Alembic Pharma: Further re-rating likely due to high growth rate, strong balance sheet
After remaining on the sidelines for a decade, Alembic Pharma’s stock has been in the limelight in the recent past.
Why are analysts still bullish on this counter? This is because they believe that a further re-rating of the stock is possible due to its improving earnings growth and expected rise in margin.
Alembic Pharma has shown decent growth in the recent past and is expected to report annualised earnings growth of more than 30% during the financial years 2013-16. By restricting the capex and maintaining a tight working capital cycle, it has been able to generate free cash flow consistently; the figure stood at Rs 188 crore in 2012-13.
It has also been able to pare its debt-equity ratio from 1.1 times in 2010-11 to 0.3 times in 2012-13, and is expected to become completely free of debt by 2015-16. The company also boasts high return ratios: the return on equity (RoE) figure stood at 36.8% for 2012-13.
The company has taken steps on two fronts that have started yielding results. First, it has increased the margin earned by its domestic business by improving its product mix. The management is now concentrating more on chronic therapies in areas like dermatology and oncology and less on remedies of acute diseases, which contribute around 85% to the domestic revenue at present.
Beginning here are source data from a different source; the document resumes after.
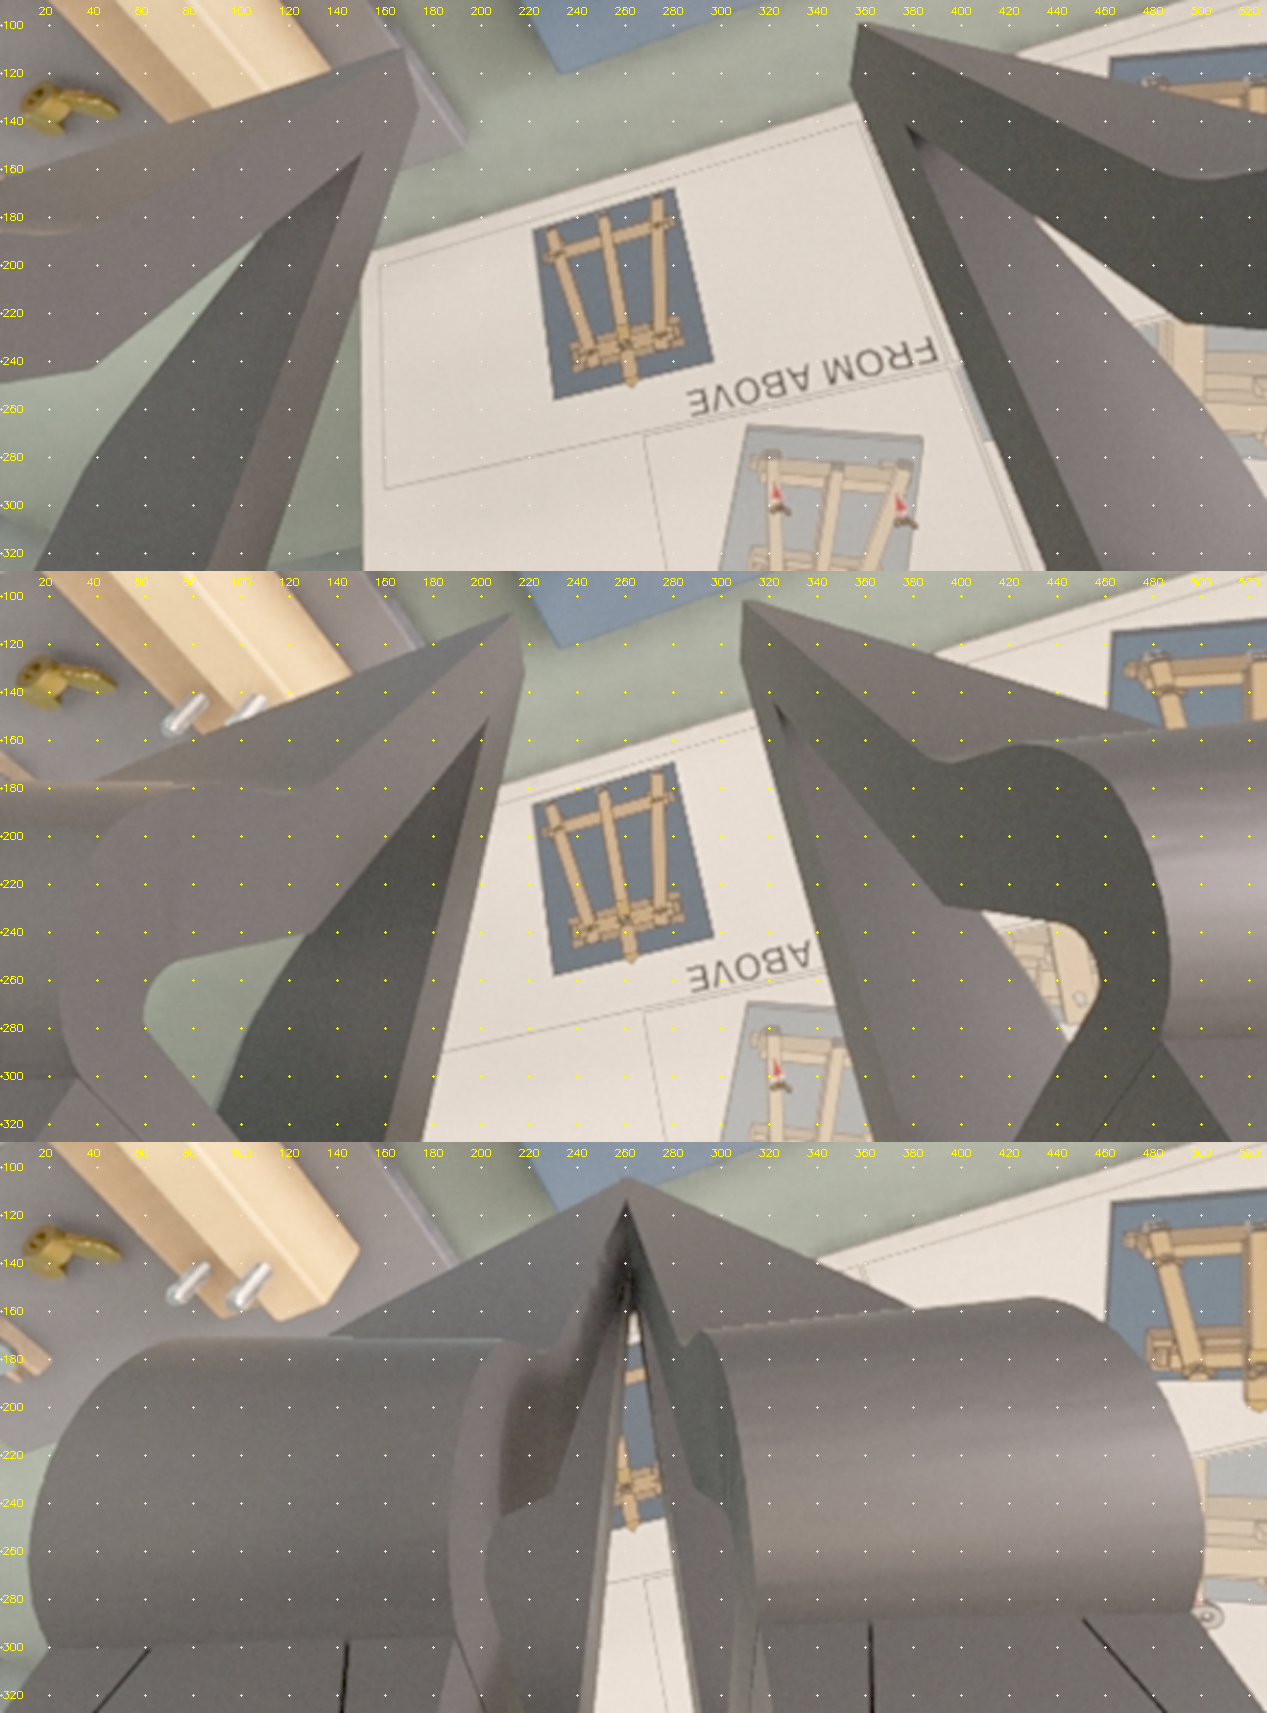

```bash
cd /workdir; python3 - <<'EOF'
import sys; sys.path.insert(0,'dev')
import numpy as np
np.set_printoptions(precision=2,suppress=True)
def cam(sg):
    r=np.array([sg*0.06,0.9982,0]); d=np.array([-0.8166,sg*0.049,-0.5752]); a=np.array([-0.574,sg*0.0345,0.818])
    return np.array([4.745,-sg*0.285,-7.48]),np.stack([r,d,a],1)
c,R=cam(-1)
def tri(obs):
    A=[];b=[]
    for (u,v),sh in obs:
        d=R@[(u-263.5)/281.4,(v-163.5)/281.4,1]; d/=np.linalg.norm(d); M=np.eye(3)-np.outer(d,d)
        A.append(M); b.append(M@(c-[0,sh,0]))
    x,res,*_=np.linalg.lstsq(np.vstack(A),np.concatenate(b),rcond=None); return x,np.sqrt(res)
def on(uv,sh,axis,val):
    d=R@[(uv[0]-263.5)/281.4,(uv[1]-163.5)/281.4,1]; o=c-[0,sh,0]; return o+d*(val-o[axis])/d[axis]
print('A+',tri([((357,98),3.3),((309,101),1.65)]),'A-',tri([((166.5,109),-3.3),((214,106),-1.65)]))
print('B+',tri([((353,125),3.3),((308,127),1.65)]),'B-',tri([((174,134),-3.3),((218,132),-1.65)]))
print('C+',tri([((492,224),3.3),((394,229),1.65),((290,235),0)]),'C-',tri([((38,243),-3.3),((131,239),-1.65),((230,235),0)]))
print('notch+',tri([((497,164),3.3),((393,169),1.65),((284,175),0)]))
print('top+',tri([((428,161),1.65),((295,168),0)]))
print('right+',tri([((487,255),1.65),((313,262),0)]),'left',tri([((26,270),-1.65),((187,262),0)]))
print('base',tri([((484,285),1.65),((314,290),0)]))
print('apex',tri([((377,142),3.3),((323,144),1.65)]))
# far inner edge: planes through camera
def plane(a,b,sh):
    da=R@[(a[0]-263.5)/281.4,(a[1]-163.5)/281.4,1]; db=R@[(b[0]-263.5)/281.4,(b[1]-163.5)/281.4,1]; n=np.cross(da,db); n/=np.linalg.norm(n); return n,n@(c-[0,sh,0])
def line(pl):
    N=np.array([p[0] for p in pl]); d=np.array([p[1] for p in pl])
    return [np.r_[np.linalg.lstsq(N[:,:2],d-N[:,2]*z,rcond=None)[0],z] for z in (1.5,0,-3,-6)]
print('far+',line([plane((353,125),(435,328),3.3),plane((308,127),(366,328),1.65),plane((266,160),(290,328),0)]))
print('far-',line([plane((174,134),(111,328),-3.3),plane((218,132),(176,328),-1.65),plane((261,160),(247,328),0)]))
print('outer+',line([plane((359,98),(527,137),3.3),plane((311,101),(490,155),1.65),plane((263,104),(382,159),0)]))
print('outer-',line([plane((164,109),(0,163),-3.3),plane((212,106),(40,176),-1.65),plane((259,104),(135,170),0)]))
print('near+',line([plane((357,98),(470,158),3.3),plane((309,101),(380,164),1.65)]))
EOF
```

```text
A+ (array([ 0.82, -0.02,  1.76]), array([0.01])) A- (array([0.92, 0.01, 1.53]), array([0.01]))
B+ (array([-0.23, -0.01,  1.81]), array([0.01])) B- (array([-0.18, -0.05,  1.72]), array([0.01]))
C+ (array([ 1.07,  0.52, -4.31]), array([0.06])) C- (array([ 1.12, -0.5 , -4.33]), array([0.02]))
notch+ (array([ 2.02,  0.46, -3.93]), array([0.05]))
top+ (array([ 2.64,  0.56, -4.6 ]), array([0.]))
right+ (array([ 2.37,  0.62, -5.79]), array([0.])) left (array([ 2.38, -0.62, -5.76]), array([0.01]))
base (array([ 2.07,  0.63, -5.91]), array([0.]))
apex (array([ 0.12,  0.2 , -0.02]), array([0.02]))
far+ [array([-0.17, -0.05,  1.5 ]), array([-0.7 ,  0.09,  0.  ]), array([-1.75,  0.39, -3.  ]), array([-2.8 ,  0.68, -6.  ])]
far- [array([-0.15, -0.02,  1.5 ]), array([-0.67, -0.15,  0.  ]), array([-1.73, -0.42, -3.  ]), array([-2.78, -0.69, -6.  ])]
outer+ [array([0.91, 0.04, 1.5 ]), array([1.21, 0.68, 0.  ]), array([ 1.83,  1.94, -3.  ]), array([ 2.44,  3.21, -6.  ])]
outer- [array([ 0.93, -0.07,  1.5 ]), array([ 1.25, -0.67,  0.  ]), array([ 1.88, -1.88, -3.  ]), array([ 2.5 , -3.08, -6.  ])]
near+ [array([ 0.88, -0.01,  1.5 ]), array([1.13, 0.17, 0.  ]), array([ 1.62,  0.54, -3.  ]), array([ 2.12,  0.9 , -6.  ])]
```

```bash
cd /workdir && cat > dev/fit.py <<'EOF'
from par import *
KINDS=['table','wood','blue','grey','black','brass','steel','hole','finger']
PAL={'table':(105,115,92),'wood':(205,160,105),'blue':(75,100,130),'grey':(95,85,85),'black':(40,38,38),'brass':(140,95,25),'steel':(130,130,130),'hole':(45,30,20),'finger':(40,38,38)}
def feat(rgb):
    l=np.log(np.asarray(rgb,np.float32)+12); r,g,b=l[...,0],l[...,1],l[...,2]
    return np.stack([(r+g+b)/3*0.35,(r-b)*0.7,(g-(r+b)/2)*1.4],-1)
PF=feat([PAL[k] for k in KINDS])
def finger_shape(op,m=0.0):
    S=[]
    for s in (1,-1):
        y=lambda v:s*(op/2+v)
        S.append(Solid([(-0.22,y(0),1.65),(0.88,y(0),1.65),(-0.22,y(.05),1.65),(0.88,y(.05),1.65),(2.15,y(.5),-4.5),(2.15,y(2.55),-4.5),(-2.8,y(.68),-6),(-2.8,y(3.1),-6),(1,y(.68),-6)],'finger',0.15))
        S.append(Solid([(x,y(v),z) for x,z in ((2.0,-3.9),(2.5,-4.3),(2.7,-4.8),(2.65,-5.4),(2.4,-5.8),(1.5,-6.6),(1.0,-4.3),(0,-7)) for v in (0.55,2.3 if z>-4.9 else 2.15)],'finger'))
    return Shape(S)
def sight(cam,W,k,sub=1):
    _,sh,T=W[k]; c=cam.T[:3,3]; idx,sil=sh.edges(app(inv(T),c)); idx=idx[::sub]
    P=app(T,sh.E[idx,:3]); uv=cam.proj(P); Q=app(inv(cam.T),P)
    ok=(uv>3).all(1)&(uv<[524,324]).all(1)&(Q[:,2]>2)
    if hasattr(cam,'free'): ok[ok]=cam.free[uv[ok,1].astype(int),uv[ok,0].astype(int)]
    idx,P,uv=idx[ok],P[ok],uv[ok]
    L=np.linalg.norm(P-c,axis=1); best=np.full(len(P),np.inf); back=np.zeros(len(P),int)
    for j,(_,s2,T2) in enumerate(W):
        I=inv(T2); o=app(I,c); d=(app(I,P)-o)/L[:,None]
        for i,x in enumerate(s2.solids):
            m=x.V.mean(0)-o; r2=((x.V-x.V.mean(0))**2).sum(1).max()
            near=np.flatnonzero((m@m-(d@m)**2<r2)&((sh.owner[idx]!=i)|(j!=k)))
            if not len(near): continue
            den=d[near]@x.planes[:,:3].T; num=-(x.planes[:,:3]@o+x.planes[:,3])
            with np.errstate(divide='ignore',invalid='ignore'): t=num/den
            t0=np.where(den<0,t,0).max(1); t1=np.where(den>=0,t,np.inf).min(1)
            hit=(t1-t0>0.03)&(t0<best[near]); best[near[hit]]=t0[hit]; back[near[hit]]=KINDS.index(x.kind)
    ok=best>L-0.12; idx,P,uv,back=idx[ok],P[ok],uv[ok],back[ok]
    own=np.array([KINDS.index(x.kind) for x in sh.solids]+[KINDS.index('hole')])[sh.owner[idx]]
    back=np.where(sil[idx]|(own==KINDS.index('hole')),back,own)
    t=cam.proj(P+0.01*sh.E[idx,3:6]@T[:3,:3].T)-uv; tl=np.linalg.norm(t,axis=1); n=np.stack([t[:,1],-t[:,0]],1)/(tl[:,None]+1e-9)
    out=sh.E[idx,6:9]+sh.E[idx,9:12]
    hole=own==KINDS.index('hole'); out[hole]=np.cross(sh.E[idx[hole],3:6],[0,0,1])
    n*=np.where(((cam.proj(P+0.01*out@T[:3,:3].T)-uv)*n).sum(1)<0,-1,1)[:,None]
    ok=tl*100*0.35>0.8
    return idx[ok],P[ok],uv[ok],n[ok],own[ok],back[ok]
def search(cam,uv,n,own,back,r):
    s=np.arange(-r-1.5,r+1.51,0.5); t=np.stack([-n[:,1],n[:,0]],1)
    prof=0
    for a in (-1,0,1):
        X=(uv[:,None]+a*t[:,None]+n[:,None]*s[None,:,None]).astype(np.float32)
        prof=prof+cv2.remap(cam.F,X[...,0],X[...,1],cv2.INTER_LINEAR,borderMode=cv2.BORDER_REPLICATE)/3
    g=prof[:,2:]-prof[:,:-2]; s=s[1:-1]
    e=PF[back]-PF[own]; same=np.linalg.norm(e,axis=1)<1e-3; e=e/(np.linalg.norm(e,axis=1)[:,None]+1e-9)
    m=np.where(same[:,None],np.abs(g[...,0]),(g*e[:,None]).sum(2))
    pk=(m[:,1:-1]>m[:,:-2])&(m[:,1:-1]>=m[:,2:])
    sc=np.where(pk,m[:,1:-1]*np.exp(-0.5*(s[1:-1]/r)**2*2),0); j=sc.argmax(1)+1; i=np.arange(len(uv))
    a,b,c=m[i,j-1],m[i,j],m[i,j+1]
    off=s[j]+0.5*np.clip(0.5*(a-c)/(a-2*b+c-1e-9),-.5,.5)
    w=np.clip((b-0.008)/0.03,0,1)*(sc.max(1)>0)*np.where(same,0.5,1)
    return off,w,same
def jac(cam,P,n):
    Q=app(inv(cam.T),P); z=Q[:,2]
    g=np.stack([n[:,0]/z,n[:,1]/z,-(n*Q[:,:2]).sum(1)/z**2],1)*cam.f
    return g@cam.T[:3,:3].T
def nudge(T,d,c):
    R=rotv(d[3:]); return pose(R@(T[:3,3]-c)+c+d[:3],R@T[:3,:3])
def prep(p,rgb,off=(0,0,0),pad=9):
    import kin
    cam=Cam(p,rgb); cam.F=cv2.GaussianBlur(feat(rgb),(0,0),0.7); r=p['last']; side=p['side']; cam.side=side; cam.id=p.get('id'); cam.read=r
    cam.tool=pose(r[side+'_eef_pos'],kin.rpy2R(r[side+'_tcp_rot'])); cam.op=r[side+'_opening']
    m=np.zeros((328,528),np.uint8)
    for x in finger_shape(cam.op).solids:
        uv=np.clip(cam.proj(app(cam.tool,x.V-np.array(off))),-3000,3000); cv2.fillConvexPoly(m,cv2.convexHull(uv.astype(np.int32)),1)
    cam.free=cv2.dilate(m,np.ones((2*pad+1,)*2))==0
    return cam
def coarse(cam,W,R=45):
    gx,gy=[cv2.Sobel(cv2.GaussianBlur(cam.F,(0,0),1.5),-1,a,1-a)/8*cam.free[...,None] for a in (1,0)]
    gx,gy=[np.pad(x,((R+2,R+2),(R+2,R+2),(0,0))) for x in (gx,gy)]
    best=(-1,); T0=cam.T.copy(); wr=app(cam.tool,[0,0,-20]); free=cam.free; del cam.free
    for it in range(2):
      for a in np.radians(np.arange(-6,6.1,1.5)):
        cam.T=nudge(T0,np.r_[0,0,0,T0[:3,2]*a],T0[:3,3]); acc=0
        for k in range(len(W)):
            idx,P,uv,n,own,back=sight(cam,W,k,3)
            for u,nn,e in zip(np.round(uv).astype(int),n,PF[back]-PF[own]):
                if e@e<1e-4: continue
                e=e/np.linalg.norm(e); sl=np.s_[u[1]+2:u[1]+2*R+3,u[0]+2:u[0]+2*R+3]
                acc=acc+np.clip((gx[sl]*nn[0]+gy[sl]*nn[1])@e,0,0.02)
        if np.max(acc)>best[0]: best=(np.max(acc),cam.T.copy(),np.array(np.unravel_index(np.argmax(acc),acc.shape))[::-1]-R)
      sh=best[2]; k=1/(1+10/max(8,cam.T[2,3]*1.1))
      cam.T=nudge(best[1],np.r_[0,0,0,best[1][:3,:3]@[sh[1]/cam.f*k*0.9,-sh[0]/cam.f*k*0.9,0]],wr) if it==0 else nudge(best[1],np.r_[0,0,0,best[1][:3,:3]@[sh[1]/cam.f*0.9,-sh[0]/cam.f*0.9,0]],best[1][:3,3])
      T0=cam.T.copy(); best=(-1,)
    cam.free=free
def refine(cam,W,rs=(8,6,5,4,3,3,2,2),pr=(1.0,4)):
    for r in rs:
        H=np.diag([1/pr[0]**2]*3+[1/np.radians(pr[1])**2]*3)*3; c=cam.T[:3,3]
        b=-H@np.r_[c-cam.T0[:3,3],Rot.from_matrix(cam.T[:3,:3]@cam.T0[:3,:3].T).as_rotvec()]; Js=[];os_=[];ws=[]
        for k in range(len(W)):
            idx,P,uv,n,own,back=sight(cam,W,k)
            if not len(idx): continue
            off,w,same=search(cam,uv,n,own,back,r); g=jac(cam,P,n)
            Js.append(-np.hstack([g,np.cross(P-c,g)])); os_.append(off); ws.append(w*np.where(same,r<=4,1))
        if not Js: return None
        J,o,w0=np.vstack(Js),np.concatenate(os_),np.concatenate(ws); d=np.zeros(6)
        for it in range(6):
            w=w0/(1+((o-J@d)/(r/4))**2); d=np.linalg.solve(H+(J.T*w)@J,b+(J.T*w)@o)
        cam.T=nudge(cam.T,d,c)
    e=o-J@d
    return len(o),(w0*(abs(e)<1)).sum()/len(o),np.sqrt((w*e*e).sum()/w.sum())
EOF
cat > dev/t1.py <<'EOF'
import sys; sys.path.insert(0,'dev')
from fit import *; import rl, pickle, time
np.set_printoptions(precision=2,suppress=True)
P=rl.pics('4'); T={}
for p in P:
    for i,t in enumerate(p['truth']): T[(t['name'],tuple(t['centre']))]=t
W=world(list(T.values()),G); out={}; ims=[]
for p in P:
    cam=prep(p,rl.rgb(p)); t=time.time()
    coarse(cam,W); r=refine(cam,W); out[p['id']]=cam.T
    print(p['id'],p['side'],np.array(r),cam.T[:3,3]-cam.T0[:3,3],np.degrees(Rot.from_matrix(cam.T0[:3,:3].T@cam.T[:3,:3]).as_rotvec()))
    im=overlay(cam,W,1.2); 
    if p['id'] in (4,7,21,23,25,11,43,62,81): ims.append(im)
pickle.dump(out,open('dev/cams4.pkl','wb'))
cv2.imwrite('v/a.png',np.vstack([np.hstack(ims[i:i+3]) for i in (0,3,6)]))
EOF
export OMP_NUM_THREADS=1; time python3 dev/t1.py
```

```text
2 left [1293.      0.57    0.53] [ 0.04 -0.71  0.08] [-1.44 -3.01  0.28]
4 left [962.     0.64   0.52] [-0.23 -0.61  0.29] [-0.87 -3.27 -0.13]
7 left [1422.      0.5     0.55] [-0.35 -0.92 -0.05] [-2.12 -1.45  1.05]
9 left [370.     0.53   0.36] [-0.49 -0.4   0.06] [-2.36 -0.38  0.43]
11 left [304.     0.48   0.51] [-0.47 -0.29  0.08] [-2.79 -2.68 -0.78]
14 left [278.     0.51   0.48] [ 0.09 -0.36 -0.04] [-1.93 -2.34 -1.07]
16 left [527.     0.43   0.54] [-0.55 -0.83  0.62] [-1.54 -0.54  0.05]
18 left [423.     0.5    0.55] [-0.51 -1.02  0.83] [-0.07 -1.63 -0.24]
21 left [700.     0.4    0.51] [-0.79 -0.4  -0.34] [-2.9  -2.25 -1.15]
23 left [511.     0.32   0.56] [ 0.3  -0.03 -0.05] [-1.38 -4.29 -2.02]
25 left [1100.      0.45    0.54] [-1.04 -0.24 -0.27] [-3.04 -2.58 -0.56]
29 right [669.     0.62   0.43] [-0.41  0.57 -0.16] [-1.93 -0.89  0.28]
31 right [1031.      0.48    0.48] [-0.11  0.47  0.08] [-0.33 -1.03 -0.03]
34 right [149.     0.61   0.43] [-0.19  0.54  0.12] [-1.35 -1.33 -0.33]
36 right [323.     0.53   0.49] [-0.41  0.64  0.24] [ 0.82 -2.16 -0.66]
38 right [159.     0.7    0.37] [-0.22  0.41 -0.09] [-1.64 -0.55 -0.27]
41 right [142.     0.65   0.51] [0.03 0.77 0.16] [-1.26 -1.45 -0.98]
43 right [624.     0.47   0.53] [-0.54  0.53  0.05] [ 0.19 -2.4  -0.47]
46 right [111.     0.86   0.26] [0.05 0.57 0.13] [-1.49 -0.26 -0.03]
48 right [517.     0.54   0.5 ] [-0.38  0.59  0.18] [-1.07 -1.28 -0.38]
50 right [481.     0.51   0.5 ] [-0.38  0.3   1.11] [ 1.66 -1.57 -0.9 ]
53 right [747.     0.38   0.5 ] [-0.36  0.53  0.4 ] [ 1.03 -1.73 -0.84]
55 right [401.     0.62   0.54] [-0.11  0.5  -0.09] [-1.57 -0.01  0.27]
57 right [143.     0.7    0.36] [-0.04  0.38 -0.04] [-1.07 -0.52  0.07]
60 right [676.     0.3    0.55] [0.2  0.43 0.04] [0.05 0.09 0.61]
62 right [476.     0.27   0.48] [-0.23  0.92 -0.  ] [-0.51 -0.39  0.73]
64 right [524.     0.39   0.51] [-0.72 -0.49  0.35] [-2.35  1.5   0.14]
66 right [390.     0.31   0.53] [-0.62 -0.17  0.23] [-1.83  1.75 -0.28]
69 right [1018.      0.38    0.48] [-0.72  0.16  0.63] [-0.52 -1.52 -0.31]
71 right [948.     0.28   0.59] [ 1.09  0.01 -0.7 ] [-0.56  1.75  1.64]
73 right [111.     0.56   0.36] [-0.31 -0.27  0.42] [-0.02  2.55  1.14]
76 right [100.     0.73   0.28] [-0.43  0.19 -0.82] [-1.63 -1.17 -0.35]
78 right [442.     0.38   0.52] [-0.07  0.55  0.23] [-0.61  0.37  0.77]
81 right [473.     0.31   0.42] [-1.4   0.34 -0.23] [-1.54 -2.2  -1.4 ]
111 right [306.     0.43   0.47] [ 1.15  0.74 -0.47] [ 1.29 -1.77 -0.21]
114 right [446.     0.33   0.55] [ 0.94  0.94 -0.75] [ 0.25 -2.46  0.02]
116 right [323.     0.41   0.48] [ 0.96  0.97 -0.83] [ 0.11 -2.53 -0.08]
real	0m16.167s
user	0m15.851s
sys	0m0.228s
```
Second, it plans to use its strong research pipeline to increase revenue from the US market. Alembic Pharma has a strong Abbreviated New Drug Application (ANDA) portfolio in the US, with more than 60 ANDA filings, of which more than 30 have already been approved.
This is allowing the company to accelerate sales in the US despite a late entry. Its US revenue has grown by more than 70% in the past nine months and now accounts for around 20% of the company’s total revenue, up from around 10% in 2012-13.
Analysts expect Alembic Pharma’s revenue from the US market to grow over 60% in the coming two years. The margin improvement in the domestic market, along with higher growth in the US, should help Alembic Pharma expand its margin by another 100 bps in the next two years.